Velchev declined to comment on the speculation, Capital weekly reported.
Blast from the past
The state sold BTC, then considered the crown jewel of state properties, in 2004 to Viva Ventures, a vehicle for US-based fund Advent International, which paid 230 million euro for a 65 per cent stake. Initially, the preferred buyer was Oger Telecom in consortium with Turkey's Koc Holding, only for Viva Ventures to emerge as the winner following a court challenge.
The price was seen as very low from the start, considering that BTC's real estate alone was estimated to be worth in excess of 200 million euro, but criticism grew only louder when the sale of the state's remaining stake fetched 320 million leva on the Bulgarian Stock Exchange.
Just a year later, Icelandic billionaire Thor Bjorgolfsson, a prolific equity investor in Bulgaria in the middle of the decade, effectively gained control of BTC by agreeing to buy-out Advent's stake for 620 million euro.
In 2007, he sold his stake, which he took to 90 per cent by buying traded stock, to US insurer AIG's asset management arm (picking it ahead of Oger Telecom once more), for a total 2.1 billion leva.
Each ownership change was heavily-leveraged, with AIG's investment unit piling most of the acquisition cost onto BTC – 1.3 billion euro in senior and subordinated debt, as well as a further 325 million euro owed to mezzanine lenders.
After AIG's bankruptcy in 2008, its asset management subsidiary was sold to Hong Kong billionaire Richard Li and renamed PineBridge, but the breach of bond covenants in 2010 has kick-started a long process of restructuring talks, which culminated in Morgan Stanley's hiring to advise on the sale of BTC.
It remains to be seen how big of a loss BTC's creditors will have to take on their loans; mezzanine lenders, which include hedge fund Tennenbaum Capital Partners and Royal Bank of Scotland, could lose all their money.
In October 2010, Oger Telecom offered to pay 125 million euro for a minority stake in BTC, in exchange for control of operations with minimum interference from creditors.

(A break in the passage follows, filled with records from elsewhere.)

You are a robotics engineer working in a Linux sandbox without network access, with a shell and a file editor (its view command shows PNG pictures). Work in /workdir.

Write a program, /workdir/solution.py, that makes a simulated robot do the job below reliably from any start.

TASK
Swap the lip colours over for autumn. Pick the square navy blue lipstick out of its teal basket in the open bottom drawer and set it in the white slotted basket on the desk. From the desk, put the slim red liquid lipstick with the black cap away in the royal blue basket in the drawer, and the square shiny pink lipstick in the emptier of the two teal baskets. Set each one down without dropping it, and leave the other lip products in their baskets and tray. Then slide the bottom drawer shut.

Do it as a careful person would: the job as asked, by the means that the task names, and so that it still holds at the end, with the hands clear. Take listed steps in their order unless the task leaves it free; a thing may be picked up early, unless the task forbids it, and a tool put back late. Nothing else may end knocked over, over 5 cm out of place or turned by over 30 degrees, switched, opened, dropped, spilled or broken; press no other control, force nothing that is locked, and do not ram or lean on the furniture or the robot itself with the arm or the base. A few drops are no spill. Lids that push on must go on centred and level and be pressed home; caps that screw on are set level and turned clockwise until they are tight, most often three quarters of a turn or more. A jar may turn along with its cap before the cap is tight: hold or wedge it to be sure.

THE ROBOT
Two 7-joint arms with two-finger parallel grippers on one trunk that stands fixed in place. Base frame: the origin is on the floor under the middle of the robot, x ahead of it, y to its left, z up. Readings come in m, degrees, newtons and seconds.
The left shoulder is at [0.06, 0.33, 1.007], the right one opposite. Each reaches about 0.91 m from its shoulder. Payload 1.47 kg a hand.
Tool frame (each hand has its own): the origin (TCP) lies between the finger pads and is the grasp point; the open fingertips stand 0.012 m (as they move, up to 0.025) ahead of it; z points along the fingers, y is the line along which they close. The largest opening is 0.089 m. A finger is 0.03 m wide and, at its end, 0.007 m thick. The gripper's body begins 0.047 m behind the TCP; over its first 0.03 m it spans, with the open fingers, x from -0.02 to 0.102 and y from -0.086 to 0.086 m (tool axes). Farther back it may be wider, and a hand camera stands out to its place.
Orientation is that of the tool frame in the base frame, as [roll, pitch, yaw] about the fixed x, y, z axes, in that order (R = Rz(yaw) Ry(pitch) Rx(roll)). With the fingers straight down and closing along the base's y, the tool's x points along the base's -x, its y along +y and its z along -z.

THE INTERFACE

Under the terms of that proposal, its stake would increase over time, as BTC's debts were being paid off.
A similar deal was being prepared this time around as well, Capital said, with PineBridge unlikely to receive anything for its stake. According to the weekly, a preferred buyer could be picked by spring, allowing for the deal to be closed by mid-2012.
By that point, the chosen buyer will likely know the outcome of three separate lawsuits brought by the Bulgarian state (which is claiming a total 100 million euro in damages), and could adjust its plans accordingly, the newspaper said.